Way back in 2005, Andres Mueller told me about a cool new boulder near the Saddle Boulder in Tahoe. He had done a cool problem called Back to the Future, v9 and said there was much more potential, hence the name: The Future Boulder. I checked it out and soon showed Scott Frye and Tim Medina, who did much of the development.

To get to the Future Boulder, drive through the tunnels as you would to get to the Saddle Boulders. After you get through the tunnels, there will be a road off to the left. Sometimes the road is blocked by boulders after a few hundred feet so you may have to park right there but you might be able to drive down to the boulder. Either way you get there, go down the road and the boulder will be on your left just before a wood bridge. The boulder is hard to see from the road, but it is there.

1. Warm up, v0
2. Notta Warm Up, v2/3 Sit start to the warm up.
3. Notta Traverse, v7 Start at the right side of the large shelf and follow the crack system left.
4. Blast from the Past, v3 Climbs center of the face, high and committing
5. Slippery Slope, v6 The crux is getting established on the slippery slope...
6. Super Slippery Slope, v8 Start as for Back to the Future and climbing into Slippery Slope.
7. Back to the Future, v9 Start of left side of big shelf, climb up and right to a good shelf.

Daniel Soto eating the cookie. He was the inspiration for Marley Marathon

8. Super Crimper Roof, v? Project
9. Name Unknown, v9 Start on shelf and finish at the lip, really cool moves.
10. Direct Finish Project, v? The slab finish to #9, will be a mega classic.
11. Lucky Charms, v10 Start on #9, go right at the lip and finish on Marley Marathon.
12. Marley Marathon, v5 Start sitting on a shelf, climb up diehedral and surmount bulge.



Thursday, July 28, 2011

7-28-11: Riverside Rock

A short video by Ryan Alonzo

I got an email a while back from Ryan Alonzo with a link to the above video. This isn't a boulder that I've seen before, but it looks pretty cool. I talked to Jacob Copeland and it turns out that he had previously climbed some of the lines, so it would be interesting to hear his names / grades for the ones he did. Thank you Ryan for putting this together!!

Here is the info:

Directions: On northside drive about 1 mile west past el cap meadow there will be a paved pullout on the lefthand side of the street that is a view point for Bridalveil falls. Park at the first dirt pull out on the left past the view point.

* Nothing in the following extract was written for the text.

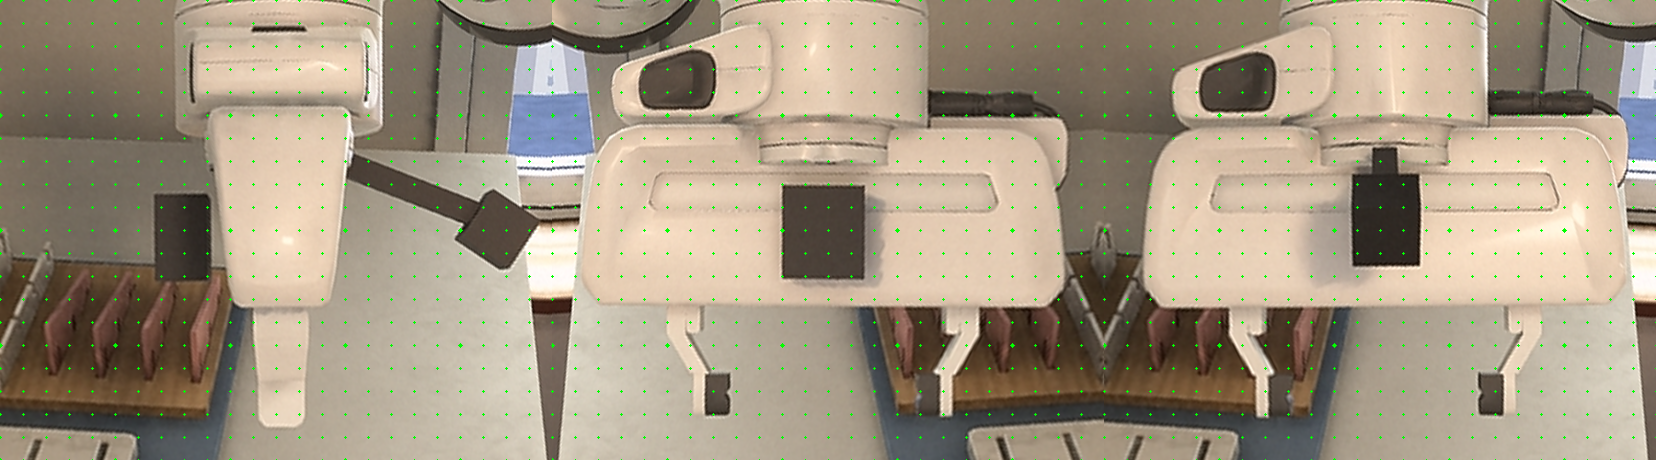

The boulder is next to the road 2 min walk west of pull out.

Wednesday, June 01, 2011

6-1-11: Aphrodite

Raza on Aphrodite [v5]

Here is a great line that was put up this last winter. This was the last installment from the Crumbs, the bouldering area below the Cookie Cliff. It was hard to come up with a grade, since I am not a great crack climber. I managed to wedge my fingers just long enough to send the thing!

Thanks for the vid Scott!


Wednesday, April 13, 2011

4-13-11: Bipolar

Raza on the first ascent of Bipolar [v7]

Here is another climb from The Crumbs and this one is right next to (facing) First Act. The problem is fiendishly simple: dyno then mantle. But once you try it, you find out quickly that it is not so simple...


Tuesday, March 08, 2011

3-8-11: First Act

Paul Barraza on the FA of First Act [v8]

Things are getting a bit stale around here, so here is some footage of a first ascent I snagged between snow storms this winter. It is in the area we have dubbed the "Crumbs" as they are the base of the Cookie Cliff. There are a few established problems in the area that are cool as well.

The problem starts sitting on a good sidepull feature and finishes on a good rail about 12' up. It is called First Act because the 30 foot second act is yet to be done. (Kevin Jorgeson, are you reading this?) The finish would be tall and committing with a thin technical section right after the big rail, that would be maybe v4x on its own right.